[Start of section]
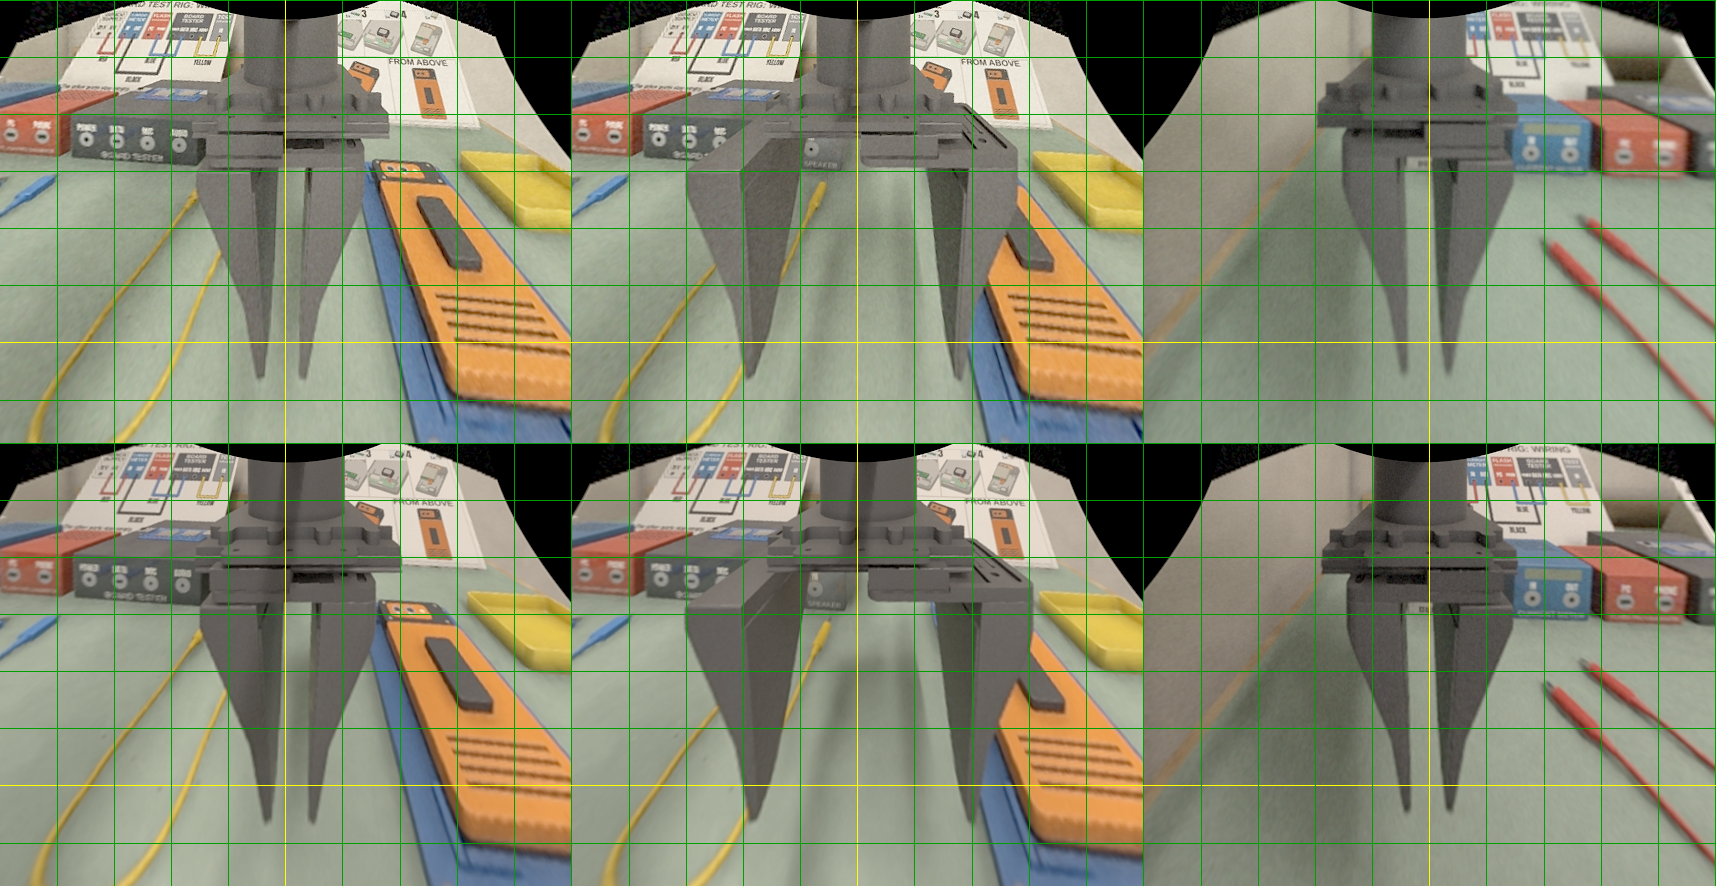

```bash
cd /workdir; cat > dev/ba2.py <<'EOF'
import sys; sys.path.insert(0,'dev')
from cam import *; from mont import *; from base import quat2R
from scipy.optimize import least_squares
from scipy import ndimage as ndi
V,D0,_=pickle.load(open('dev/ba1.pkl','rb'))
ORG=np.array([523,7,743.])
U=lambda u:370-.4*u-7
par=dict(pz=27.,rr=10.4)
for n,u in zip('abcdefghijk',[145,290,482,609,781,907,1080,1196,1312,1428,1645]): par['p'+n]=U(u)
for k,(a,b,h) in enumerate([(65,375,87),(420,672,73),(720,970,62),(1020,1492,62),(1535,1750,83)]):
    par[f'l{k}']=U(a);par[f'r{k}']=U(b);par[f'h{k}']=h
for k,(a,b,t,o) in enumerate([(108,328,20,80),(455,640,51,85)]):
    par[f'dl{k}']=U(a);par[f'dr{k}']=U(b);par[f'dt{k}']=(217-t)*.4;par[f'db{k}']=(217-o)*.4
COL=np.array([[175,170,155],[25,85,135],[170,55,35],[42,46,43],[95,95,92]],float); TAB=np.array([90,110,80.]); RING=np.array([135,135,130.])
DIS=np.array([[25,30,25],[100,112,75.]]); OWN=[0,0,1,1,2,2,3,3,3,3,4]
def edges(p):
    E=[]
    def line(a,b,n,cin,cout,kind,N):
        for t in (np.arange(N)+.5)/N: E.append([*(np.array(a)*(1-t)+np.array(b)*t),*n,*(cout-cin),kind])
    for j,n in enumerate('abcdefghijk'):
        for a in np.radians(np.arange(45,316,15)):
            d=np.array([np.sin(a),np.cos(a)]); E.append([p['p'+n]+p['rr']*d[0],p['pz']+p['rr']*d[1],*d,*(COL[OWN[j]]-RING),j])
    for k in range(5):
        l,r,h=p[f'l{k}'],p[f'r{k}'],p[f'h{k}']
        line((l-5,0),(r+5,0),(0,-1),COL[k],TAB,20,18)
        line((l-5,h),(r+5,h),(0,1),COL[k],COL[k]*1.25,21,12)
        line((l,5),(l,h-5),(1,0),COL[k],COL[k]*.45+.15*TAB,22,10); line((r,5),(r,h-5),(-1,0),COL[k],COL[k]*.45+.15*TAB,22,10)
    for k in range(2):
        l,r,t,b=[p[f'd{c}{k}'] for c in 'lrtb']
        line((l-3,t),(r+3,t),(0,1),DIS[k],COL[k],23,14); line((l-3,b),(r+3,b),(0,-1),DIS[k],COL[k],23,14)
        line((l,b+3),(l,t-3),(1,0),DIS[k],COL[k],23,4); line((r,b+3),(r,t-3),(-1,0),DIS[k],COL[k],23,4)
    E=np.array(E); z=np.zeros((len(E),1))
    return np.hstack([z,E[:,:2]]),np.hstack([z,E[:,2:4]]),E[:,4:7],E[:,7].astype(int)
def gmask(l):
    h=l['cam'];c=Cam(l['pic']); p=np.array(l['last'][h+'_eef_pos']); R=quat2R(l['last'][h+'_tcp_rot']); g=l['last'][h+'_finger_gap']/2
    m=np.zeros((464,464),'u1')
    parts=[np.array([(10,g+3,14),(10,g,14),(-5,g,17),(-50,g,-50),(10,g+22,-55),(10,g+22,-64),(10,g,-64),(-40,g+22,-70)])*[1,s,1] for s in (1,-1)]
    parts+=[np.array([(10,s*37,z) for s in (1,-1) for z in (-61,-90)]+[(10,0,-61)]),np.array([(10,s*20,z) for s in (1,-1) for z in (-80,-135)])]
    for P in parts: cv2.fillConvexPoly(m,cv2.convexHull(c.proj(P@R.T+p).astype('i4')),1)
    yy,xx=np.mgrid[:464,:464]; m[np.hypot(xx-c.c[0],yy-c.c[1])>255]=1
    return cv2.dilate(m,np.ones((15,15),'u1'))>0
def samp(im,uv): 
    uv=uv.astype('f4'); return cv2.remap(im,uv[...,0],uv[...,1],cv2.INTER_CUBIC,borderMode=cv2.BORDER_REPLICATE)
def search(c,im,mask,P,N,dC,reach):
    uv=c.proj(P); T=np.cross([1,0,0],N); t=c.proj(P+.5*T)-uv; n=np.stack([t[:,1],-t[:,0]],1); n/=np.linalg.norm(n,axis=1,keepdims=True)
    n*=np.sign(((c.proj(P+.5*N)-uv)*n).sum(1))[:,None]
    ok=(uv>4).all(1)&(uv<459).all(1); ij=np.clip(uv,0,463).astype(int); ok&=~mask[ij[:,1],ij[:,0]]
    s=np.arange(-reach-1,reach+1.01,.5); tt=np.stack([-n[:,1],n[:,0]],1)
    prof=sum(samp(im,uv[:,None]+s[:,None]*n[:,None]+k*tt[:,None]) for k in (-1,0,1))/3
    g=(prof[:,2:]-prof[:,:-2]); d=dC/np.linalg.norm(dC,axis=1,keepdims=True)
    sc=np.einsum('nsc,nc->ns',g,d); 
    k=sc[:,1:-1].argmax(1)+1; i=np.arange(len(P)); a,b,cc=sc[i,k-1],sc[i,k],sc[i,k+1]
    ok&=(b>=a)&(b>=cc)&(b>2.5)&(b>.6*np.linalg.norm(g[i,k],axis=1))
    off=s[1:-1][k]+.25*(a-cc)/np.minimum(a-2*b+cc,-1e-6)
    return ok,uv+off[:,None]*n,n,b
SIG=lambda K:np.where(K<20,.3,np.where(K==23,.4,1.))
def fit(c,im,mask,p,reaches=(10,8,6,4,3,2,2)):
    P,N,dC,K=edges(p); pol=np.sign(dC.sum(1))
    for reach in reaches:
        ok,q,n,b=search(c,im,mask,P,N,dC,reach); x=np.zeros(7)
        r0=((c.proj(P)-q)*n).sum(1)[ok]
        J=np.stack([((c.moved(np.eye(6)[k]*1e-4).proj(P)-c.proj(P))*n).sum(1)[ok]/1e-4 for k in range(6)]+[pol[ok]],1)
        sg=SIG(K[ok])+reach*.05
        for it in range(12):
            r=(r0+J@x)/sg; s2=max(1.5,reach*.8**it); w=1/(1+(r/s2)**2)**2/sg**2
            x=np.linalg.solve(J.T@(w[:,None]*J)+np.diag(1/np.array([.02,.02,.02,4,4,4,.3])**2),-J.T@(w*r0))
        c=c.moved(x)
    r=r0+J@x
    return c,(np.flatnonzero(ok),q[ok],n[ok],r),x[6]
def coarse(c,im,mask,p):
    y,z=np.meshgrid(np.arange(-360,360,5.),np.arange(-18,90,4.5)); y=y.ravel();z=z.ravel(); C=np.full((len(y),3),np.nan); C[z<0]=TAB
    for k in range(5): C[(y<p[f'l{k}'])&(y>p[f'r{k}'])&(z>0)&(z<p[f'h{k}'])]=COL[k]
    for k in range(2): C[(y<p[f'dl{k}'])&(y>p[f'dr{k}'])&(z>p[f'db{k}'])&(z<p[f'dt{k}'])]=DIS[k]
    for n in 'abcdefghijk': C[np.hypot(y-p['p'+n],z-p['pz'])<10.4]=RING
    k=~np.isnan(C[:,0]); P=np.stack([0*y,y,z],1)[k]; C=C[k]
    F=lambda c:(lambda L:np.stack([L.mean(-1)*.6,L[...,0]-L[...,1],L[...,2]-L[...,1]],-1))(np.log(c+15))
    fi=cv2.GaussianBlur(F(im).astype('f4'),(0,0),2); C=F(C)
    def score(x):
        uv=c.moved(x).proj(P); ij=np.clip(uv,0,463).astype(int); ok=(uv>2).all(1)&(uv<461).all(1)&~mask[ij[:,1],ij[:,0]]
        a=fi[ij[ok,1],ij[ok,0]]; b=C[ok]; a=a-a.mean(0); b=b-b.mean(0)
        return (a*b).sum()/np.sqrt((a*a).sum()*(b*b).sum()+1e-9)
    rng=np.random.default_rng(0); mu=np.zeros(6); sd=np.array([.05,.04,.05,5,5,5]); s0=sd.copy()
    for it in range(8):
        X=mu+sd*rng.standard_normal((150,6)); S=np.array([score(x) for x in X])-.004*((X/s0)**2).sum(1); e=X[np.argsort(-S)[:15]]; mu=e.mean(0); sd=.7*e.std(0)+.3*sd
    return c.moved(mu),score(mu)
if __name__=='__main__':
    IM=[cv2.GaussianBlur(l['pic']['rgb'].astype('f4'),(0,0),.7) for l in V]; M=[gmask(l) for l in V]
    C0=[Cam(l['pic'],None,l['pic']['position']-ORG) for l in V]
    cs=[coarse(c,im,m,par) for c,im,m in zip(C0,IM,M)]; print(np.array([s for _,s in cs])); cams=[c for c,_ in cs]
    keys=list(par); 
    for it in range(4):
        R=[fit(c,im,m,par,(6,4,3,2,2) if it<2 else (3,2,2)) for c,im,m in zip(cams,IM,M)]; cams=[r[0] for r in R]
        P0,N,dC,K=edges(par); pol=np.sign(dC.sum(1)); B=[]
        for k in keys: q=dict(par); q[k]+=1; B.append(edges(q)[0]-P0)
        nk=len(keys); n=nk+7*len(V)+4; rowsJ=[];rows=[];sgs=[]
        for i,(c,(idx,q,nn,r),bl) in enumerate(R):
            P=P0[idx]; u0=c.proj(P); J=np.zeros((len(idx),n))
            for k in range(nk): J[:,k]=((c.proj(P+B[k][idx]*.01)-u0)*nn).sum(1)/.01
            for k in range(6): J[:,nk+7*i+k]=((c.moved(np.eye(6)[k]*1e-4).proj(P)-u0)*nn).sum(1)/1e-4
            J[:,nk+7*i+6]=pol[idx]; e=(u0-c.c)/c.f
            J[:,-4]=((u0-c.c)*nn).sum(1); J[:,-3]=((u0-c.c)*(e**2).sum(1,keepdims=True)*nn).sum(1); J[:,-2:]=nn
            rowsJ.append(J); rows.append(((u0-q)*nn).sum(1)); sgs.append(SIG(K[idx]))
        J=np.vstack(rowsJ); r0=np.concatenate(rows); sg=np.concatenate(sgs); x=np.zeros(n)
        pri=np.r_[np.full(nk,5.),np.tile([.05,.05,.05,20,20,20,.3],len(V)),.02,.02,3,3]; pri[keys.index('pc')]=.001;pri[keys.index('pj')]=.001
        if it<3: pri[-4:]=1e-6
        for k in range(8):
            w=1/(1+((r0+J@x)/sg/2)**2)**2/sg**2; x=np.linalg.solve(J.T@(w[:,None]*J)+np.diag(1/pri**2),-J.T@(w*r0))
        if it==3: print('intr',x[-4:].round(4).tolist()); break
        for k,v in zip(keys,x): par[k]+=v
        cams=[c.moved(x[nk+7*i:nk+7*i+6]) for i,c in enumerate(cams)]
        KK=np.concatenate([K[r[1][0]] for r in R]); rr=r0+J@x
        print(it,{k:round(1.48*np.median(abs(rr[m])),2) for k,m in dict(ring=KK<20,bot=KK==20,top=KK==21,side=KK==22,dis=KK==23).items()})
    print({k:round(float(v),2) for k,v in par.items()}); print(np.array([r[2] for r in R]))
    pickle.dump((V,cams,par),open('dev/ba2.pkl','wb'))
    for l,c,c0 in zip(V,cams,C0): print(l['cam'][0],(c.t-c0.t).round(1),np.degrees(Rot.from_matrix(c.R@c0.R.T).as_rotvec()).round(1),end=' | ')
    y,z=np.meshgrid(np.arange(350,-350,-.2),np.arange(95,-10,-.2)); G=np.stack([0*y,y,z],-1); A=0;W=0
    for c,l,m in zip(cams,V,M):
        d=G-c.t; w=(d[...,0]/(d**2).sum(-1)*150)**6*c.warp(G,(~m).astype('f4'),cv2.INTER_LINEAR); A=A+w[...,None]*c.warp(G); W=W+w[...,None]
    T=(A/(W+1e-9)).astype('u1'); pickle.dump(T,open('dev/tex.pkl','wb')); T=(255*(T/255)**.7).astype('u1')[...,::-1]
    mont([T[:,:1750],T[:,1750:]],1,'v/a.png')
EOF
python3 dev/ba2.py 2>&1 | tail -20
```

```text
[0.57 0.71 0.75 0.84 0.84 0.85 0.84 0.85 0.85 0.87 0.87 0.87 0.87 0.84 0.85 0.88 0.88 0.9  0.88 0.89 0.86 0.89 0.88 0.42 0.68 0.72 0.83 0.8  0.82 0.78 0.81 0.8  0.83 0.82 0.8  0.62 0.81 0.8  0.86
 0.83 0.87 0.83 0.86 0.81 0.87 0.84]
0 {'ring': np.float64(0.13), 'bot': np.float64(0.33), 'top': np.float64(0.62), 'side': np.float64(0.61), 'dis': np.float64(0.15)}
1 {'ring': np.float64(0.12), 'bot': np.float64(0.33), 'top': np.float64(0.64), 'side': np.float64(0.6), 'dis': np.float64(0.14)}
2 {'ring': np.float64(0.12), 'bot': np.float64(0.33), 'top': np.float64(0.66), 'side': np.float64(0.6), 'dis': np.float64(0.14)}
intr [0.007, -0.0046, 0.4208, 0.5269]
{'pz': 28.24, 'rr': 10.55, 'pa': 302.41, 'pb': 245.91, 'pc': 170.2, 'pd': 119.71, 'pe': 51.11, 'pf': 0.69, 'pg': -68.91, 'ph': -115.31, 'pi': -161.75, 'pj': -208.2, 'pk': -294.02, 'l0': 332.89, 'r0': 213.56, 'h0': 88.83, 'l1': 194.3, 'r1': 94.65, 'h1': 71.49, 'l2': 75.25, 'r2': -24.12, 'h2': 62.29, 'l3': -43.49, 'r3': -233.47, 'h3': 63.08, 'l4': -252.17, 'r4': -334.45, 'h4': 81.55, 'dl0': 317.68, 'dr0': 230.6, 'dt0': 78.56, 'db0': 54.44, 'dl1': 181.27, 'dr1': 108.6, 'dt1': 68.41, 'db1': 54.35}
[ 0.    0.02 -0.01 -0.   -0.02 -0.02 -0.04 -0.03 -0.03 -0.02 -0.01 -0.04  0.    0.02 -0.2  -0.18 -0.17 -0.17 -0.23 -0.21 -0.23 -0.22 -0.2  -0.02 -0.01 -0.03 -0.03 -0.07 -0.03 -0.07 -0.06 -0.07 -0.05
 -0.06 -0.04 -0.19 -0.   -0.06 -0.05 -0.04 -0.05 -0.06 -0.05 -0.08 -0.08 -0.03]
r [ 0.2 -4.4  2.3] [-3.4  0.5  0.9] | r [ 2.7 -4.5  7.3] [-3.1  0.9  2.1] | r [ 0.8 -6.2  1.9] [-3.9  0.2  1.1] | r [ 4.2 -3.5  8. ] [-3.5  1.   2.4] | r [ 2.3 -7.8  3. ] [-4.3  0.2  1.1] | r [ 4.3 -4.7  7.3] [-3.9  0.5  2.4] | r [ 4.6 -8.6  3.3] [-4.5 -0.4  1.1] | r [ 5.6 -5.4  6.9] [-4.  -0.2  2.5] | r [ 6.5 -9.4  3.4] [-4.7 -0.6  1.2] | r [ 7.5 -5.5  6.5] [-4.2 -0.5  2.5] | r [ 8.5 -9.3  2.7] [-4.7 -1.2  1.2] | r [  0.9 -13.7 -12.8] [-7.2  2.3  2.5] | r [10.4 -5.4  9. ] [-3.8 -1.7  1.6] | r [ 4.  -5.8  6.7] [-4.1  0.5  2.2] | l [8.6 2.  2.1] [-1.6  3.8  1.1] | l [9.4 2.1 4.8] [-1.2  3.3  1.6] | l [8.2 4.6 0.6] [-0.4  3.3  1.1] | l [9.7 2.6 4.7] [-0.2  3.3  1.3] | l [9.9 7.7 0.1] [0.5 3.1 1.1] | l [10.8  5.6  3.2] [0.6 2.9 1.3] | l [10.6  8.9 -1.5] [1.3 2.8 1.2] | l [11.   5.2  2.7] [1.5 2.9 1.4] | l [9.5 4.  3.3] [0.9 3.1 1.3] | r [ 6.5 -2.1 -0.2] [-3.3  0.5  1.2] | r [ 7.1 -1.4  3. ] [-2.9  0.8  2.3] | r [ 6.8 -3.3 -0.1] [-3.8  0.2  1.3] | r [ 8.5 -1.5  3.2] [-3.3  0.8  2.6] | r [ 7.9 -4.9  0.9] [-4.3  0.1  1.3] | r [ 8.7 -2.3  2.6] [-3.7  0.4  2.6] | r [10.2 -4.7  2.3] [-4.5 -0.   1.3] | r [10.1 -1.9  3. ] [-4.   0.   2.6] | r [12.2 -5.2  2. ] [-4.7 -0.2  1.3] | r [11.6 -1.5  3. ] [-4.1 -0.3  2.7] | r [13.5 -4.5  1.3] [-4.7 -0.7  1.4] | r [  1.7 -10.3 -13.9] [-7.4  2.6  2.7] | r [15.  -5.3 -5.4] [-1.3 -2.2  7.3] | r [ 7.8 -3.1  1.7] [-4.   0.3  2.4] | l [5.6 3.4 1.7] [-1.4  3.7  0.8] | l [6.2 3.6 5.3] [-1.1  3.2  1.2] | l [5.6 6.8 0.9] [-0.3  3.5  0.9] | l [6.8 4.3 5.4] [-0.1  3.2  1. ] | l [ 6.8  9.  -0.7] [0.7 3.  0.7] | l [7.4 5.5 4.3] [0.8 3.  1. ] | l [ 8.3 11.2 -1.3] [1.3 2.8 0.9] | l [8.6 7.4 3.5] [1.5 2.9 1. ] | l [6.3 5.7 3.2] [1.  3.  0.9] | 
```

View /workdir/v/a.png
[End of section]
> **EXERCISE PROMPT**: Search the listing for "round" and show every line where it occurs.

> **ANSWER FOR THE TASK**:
        if it==3: print('intr',x[-4:].round(4).tolist()); break
        print(it,{k:round(1.48*np.median(abs(rr[m])),2) for k,m in dict(ring=KK<20,bot=KK==20,top=KK==21,side=KK==22,dis=KK==23).items()})
    print({k:round(float(v),2) for k,v in par.items()}); print(np.array([r[2] for r in R]))
    for l,c,c0 in zip(V,cams,C0): print(l['cam'][0],(c.t-c0.t).round(1),np.degrees(Rot.from_matrix(c.R@c0.R.T).as_rotvec()).round(1),end=' | ')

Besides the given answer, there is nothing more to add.